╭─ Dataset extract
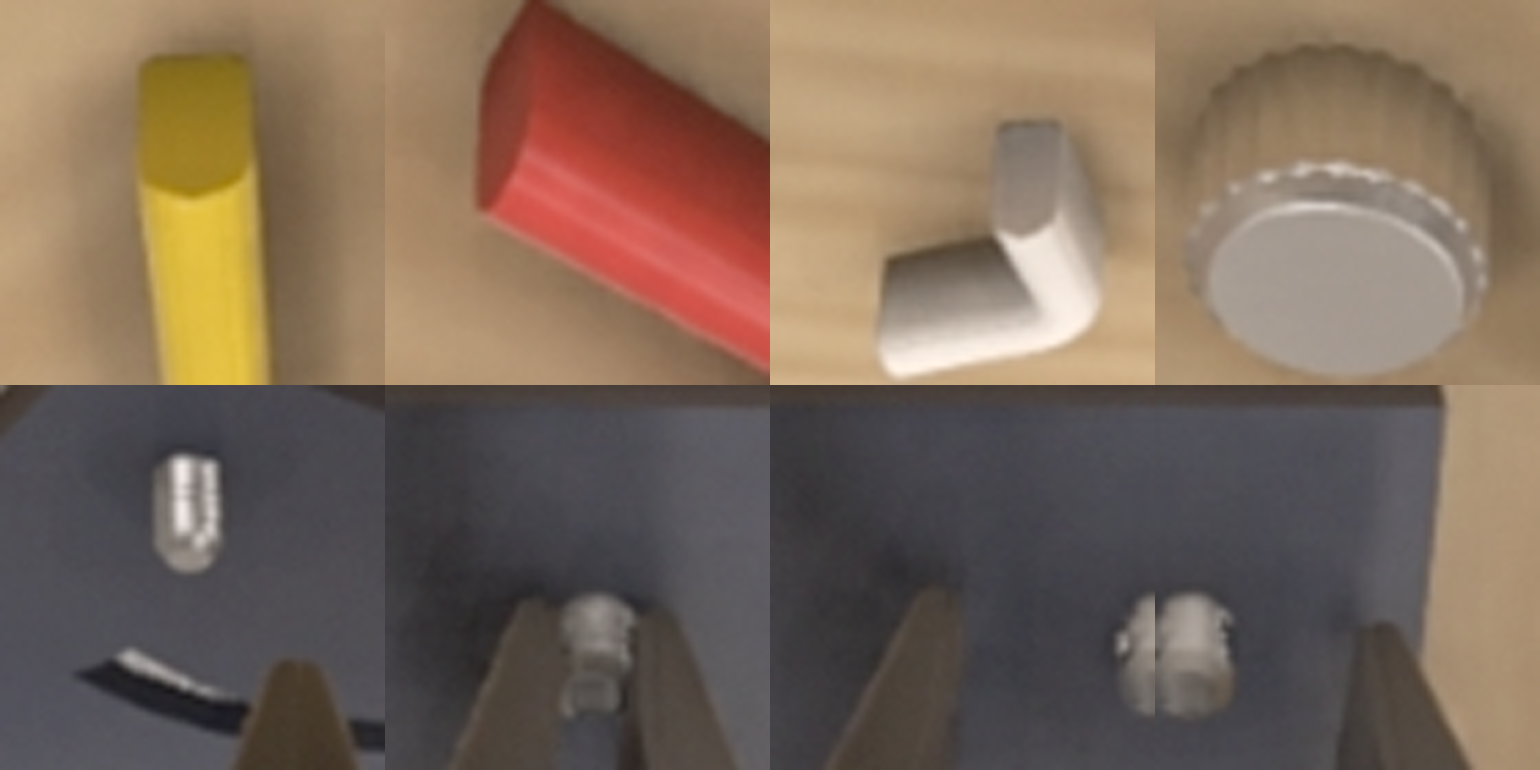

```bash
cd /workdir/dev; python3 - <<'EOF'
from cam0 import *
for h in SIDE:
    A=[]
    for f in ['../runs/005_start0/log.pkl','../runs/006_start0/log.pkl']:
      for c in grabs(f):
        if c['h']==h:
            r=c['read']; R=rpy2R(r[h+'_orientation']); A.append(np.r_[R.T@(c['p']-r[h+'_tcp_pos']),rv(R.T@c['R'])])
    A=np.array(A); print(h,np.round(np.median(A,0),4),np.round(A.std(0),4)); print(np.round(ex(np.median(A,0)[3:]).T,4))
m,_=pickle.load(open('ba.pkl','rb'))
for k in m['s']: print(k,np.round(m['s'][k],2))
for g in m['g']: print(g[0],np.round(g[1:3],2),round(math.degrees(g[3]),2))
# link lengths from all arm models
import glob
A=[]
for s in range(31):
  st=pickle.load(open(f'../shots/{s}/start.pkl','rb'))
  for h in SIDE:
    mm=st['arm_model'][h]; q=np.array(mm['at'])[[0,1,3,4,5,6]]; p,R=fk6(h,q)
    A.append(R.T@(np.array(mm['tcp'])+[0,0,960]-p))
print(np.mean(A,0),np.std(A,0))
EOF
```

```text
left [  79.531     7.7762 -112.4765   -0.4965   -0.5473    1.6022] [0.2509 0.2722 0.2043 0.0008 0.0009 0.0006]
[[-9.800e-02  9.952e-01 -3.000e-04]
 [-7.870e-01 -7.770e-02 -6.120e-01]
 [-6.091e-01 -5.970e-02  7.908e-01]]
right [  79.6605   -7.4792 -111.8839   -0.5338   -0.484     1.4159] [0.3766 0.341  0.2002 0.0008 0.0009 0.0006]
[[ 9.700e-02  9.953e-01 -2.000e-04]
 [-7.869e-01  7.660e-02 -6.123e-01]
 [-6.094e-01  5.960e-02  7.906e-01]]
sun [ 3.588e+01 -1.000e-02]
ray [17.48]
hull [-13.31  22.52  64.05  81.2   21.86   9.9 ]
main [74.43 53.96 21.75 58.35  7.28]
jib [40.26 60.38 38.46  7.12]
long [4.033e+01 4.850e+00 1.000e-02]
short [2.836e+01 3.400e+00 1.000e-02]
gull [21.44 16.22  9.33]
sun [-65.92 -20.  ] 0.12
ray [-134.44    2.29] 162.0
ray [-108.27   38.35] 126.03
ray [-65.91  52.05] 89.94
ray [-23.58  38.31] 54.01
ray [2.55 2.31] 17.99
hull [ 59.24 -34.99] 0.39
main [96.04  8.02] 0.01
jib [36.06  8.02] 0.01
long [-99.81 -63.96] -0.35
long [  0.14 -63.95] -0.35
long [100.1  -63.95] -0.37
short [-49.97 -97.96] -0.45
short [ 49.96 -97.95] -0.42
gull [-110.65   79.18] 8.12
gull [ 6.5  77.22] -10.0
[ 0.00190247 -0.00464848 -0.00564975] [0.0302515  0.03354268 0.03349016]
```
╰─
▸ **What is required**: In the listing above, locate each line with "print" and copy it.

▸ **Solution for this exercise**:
    A=np.array(A); print(h,np.round(np.median(A,0),4),np.round(A.std(0),4)); print(np.round(ex(np.median(A,0)[3:]).T,4))
for k in m['s']: print(k,np.round(m['s'][k],2))
for g in m['g']: print(g[0],np.round(g[1:3],2),round(math.degrees(g[3]),2))
print(np.mean(A,0),np.std(A,0))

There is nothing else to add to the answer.